Arnaud Benedetti : Elle s’est voulue mesurée et grave, empathique et graduée au regard de l’évolution de l’épidémie. Certains s’attendaient à une réponse plus spectaculaire (report des élections municipales, état d’urgence, voire recours à l’article 16 comme le bruit a couru avant l’allocution). Ce fut surtout un exposé un peu monotone, trop long, actant un relèvement des mesures sanitaires et un appel à la vigilance de chacun d’entre nous. Le Président de la start-up s’est fait protecteur, sans dissiper cette impression que le politique, du fait bien compréhensible des incertitudes scientifiques, paraissait bousculé par la malice de l’épidémie. Dans tous les cas on est loin de la communication lénifiante de l’ancienne ministre de la santé qui nous expliquait que le virus était contenu... à la Chine! L’allocution présidentielle objectivait une position comme au milieu du gué : entre la dramatisation et la banalisation (le choix initial de la com’ gouvernementale), l’option retenue a été celle d’une gravité à la hauteur de l’état des connaissances scientifiques et médicales. Pour autant le Président n’est pas parvenu à dissiper ce sentiment d’un exécutif parfois dépassé par la dynamique des événements. En annonçant la fermeture des établissements scolaires , le chef de l’Etat contredit les propos matinaux de son ministre de l’Education nationale qui n’envisageait pas ce dispositif. La rapidité du changement de pied génère une perception d’hésitations, voire d’impréparation au plus haut niveau de l’Etat et de manque de coordination. Mais sans aucun doute la mesure est-elle nécessaire.

Le président de la République a souhaité maintenir la tenue des élections municipales. Pensez-vous que cette décision soit responsable ? 

Il y a eu manifestement la tentation du report. L’opposition supposée du Président du Sénat a vraisemblablement fait reculer l’exécutif. Un report eut été vraisemblablement le déclencheur d’un imbroglio institutionnel aux effets particulièrement corrosifs dans l’opinion qui n’aurait pas compris que l’on prenne cette décision à presque moins de trois jours du scrutin. Le Président a dit avoir pris sa décision en s’appuyant sur l’expertise des scientifiques. Il s’en remet à ces derniers pour justifier sa position (mais les scientifiques ne sont pas forcément tous d’accord entre eux...). La réalité c’est que c’est sans doute le tir de barrage des oppositions qu’eut suscité cette décision qui l’a sans doute amené à maintenir la date des échéances. Démocratiquement c’est plutôt sage ; sanitairement le problème semble moindre à partir du moment où nombre d’écoles servant de bureaux de vote seront fermées lundi ; mais seul l’avenir dira si en matière de santé publique il s’agit d’une initiative opportune. Ce qui est sûr pour la circonstance c’est que l’exécutif n’a pas pu ou voulu avoir une interprétation maximale du principe de précaution.
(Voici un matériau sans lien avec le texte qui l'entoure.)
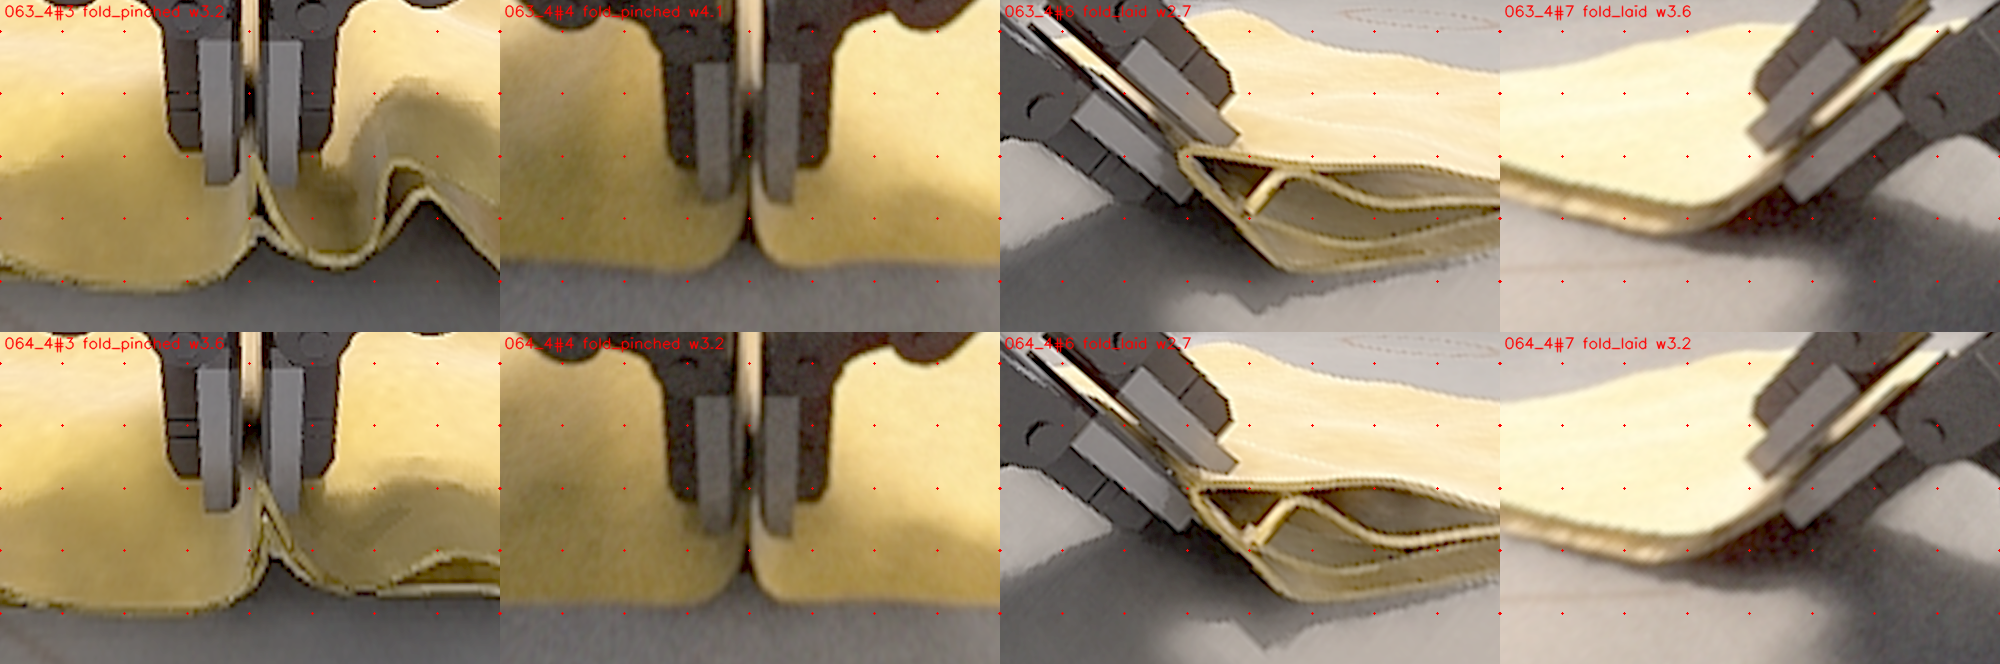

Emmanuel Macron a promis en fin de discours une rupture avec notre modèle de développement. A quoi faut-il s'attendre ? 

C’est peut-être l’aspect le plus en rupture en matière de communication qu’il s’agit de retenir de l’adresse présidentielle. Le Président a comme métabolisé sémantiquement, tout au moins, les enseignements de la crise du coronavirus. Il s’est fait social, moins hyper-macroniste en quelque sorte, un tantinet solidariste, presque social-démocrate, à contre-emploi du prophète de la transformation qu’il entend être. Keynes était de retour d’une certaine manière mais en déléguant néanmoins au gouvernement et aux partenaires européens le soin de la mise en musique d’un plan de relance à l’échelle nationale pour le premier, à l’échelle de l’UE pour les seconds. Hollande est presque sorti de ce corps... Pour autant, une question demeure : comment relancer quand on s’éloigne toujours plus de la trajectoire budgétaire dont Macron se voulait le gardien sourcilleux  lors de sa campagne présidentielle ? Un “ en même temps " qui relève de l’écartèlement . Les mots risquent très vite d’être rattrapés par la réalité... et le coronavirus, dont la gestion est pour le Président une opportunité d’amodier son image, risque aussi de dévoiler la béance entre la communication prodigue en promesses et le champ des possibles.